提着公文包走进书房,首先映入眼帘的还是蒯县长照片,看着县长音容笑貌,李晓禾不禁悲从中来。可想而知,尤大姐每天都能看到照片,心情自是更要难以平复。
来在书柜近前,李晓禾微微一楞,似乎有哪里不一样。稍一浏览,原来是书籍摆放顺序有了变化,有两本最上一层的书籍到了最底层,还有一本从二层最东到了最西。当时拿取笔记本和书籍的时候,李晓禾并没有破坏原有摆放顺序,而且之前已经多次注意过书柜,书柜里书籍摆放位置也已印在脑中。
似乎还有哪里不对劲?再一细看,书籍数量也不对,少了,而且还不止一本。
带着疑惑,李晓禾打开书柜,从头至尾翻阅了每本书。他发现,所有书籍里面干干净净,没有一本上面有手写文字。上次他可是清晰记得,当时一共十二本书里写了字,他带走了写字最多的五本。

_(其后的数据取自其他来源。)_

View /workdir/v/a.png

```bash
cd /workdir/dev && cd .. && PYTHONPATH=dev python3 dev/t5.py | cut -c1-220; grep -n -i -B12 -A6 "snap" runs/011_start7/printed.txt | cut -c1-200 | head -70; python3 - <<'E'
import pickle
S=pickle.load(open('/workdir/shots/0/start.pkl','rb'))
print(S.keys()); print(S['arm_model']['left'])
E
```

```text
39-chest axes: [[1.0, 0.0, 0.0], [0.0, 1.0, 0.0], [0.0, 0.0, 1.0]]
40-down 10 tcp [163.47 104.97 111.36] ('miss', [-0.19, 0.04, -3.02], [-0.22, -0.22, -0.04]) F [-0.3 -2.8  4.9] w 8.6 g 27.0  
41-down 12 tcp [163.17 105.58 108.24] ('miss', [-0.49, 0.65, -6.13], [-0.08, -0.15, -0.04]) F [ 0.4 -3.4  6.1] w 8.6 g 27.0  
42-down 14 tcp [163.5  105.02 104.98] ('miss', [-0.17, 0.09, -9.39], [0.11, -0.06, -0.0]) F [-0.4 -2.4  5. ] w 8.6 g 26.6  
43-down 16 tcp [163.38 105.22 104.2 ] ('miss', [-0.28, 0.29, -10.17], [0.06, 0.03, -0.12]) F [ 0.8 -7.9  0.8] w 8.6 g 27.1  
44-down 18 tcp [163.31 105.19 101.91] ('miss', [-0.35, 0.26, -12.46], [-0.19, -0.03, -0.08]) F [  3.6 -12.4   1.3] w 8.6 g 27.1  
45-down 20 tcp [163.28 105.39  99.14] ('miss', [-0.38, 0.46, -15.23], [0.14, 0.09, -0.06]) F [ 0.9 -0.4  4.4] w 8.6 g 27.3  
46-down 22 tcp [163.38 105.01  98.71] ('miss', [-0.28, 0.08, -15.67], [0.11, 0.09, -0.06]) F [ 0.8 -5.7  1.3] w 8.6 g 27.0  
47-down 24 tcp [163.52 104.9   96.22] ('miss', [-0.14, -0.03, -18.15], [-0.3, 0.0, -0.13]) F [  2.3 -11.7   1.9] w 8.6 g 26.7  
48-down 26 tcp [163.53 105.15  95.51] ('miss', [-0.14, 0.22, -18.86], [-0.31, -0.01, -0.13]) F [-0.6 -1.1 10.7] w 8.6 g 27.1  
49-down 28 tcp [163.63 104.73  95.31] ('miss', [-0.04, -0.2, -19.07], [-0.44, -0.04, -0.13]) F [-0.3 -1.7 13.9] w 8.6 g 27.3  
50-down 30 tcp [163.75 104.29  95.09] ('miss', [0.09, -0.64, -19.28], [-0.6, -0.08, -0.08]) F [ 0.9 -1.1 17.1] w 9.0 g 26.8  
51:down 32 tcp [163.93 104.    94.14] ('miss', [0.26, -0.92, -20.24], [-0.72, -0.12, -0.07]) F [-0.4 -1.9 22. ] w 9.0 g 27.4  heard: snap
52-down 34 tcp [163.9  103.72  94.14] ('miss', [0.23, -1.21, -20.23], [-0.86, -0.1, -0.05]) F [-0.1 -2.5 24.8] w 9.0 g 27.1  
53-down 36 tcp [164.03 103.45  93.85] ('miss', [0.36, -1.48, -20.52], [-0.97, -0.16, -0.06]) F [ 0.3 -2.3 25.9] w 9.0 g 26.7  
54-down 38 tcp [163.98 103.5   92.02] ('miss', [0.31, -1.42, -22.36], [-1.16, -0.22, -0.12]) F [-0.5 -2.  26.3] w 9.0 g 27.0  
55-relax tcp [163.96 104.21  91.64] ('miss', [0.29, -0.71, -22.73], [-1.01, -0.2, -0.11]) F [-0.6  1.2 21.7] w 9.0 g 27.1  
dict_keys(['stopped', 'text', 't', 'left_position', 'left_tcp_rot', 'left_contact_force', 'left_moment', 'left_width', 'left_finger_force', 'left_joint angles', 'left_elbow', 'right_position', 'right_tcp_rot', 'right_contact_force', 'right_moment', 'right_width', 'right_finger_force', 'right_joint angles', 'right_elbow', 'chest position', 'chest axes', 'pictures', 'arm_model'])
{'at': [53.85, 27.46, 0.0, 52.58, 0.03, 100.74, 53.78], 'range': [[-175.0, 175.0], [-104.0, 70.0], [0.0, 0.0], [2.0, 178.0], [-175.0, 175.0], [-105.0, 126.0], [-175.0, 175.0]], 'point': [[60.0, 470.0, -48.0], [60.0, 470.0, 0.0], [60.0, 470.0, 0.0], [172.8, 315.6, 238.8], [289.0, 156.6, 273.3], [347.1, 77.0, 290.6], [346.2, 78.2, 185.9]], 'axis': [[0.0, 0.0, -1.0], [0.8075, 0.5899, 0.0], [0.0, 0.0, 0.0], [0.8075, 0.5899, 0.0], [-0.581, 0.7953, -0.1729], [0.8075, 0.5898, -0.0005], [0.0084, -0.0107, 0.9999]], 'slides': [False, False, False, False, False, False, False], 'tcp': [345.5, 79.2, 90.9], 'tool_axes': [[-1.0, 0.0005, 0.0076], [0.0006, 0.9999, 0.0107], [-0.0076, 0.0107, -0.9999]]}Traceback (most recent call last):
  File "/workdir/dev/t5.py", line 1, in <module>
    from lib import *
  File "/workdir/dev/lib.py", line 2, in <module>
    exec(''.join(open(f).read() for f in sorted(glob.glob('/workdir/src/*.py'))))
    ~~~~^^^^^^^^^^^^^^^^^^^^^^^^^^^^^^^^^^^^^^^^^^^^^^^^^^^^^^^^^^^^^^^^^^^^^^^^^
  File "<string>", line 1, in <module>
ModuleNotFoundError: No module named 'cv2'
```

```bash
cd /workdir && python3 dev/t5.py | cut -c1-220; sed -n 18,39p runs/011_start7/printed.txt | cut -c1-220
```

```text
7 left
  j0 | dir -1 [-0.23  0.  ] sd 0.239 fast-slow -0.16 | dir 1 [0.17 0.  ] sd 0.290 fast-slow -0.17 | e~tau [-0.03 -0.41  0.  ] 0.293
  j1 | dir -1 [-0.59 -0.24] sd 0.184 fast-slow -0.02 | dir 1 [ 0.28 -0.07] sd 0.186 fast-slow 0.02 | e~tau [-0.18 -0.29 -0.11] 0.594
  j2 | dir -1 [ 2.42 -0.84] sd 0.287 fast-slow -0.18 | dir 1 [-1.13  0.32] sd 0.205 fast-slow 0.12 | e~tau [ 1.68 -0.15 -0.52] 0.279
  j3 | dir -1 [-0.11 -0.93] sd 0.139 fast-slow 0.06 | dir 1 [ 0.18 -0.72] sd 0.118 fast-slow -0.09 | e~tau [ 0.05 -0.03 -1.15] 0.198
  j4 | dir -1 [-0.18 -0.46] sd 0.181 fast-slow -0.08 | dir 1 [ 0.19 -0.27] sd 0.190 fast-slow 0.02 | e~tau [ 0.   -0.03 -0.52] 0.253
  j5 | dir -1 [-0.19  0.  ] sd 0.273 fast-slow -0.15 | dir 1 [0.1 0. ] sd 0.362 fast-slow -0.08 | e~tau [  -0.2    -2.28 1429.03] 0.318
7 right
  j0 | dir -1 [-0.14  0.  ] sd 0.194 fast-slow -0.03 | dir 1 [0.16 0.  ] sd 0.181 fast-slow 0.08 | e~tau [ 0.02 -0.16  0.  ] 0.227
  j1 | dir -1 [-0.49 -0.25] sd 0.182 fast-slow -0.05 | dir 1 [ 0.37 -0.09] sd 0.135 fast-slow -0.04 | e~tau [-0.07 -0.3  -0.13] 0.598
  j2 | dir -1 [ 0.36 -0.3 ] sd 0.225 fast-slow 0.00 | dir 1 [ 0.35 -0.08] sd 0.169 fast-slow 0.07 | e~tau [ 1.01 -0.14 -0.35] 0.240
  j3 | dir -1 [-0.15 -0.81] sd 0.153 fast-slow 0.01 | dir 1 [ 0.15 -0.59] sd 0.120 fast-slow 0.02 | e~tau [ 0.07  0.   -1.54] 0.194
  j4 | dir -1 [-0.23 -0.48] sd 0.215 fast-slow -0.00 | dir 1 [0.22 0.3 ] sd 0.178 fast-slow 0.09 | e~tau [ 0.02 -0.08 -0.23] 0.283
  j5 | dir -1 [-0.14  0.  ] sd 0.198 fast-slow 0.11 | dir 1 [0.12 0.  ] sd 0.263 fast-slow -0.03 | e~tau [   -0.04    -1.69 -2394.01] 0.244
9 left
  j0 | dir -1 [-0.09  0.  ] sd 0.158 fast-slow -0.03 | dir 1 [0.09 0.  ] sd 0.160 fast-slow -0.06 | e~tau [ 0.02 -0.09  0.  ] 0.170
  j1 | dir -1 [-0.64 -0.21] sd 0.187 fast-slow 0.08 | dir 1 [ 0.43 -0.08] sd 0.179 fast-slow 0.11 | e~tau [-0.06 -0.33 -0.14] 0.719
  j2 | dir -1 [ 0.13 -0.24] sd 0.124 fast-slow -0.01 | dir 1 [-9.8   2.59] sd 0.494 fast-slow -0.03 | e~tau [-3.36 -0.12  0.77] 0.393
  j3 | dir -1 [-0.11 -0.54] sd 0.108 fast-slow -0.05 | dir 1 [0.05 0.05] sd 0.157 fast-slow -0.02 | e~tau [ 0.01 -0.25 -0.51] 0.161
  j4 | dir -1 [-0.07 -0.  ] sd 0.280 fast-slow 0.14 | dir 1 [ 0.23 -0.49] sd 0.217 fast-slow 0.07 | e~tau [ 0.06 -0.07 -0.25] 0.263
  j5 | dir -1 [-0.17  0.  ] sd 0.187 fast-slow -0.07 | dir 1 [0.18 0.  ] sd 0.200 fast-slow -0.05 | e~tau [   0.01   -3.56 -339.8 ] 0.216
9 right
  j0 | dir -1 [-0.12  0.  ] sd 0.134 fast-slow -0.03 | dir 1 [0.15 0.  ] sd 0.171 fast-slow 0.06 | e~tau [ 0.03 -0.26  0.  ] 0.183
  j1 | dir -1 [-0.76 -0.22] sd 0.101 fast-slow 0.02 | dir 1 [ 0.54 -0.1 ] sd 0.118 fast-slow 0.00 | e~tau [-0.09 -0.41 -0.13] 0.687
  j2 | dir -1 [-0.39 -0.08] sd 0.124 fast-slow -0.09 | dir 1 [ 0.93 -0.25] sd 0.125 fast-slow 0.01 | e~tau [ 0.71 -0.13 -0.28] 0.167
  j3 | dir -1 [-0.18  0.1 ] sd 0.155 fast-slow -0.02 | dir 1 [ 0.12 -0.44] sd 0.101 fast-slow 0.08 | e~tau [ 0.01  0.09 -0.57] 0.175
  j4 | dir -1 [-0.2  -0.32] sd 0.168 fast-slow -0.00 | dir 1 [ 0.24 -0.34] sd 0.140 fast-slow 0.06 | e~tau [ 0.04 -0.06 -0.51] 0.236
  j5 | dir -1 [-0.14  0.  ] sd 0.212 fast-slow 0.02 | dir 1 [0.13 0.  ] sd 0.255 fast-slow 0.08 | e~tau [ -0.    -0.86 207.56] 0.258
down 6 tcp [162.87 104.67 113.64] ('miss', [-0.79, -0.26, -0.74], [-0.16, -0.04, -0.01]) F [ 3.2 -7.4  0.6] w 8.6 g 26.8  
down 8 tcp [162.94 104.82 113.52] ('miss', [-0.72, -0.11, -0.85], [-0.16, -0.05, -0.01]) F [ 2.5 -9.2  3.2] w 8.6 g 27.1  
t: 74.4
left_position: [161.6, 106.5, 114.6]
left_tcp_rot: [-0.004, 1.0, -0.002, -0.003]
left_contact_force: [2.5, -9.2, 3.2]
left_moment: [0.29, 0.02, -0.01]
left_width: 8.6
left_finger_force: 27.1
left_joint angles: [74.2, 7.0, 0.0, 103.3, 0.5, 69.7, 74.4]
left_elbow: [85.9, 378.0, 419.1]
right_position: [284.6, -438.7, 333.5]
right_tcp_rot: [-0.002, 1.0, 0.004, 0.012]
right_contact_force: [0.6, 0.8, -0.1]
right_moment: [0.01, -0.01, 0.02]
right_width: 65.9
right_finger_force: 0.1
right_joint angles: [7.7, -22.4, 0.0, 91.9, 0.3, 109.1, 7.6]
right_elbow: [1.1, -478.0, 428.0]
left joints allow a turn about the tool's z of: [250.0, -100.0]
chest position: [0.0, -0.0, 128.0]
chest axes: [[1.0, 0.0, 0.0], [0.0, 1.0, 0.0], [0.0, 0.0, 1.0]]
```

还有七本书写字较少,他在现场翻阅后,又都放回了原处。
怎么回事?在脑中思考一番后,李晓禾来在外屋,到了厨房门外。
“都弄完了?你先坐那看电视,饭菜都快。”尤大姐边拣菜边说。
李晓禾“哦”了一声,问道:“大姐,还有谁借过书?”
尤大姐道:“谁都没借。除了你,我也不让别人拿。他那些书很少有人爱看,反正我是不看,骄娇也从来不看,就你们当官人可能还翻翻。”
“近期家里来过人吗?”李晓禾又问。
“哪有人来?以前他在世的时候,经常冷不丁从楼道里出来一个人,不是找‘局长’,就是找‘县长’的,就是他冷脸以对,也避免不了有敲门的。可现在倒好,门可罗雀,好多人院里看见都绕着走。玉林周年那天,咱们五个人一块在家里吃饭,还热闹一点,到今天已经一个月了,中间就你来过一次,再没有别人来过了。”停了一下,尤大姐忽的疑惑道,“晓禾,是不有什么事啦?”
李晓禾赶忙否认:“不是。我是还想再拿几本书,又担心万一有别人要借,就,就问问。”
尤大姐神情一松:“我当咋了呢。你随便拿,随便看,不用跟我说,没别人借。”
“那好。”李晓禾应答一声,又进了书房。
想了想,李晓禾没有拿出公文包里的东西,反而又从书柜取了两本,放到公文包里。仍然盯着书柜出神,脑中想着为什么。
这时,尤大姐声音传来:“晓禾,对了,有同事来吗?叫来一块吃饭。”
略一迟楞,李晓禾到了客厅,回道:“有一个同事,我问问他。”
“好。那你告诉他,十一点半就能吃。要是他有事的话,咱们可以等等。”尤大姐说完,厨房里传出了切菜的声响。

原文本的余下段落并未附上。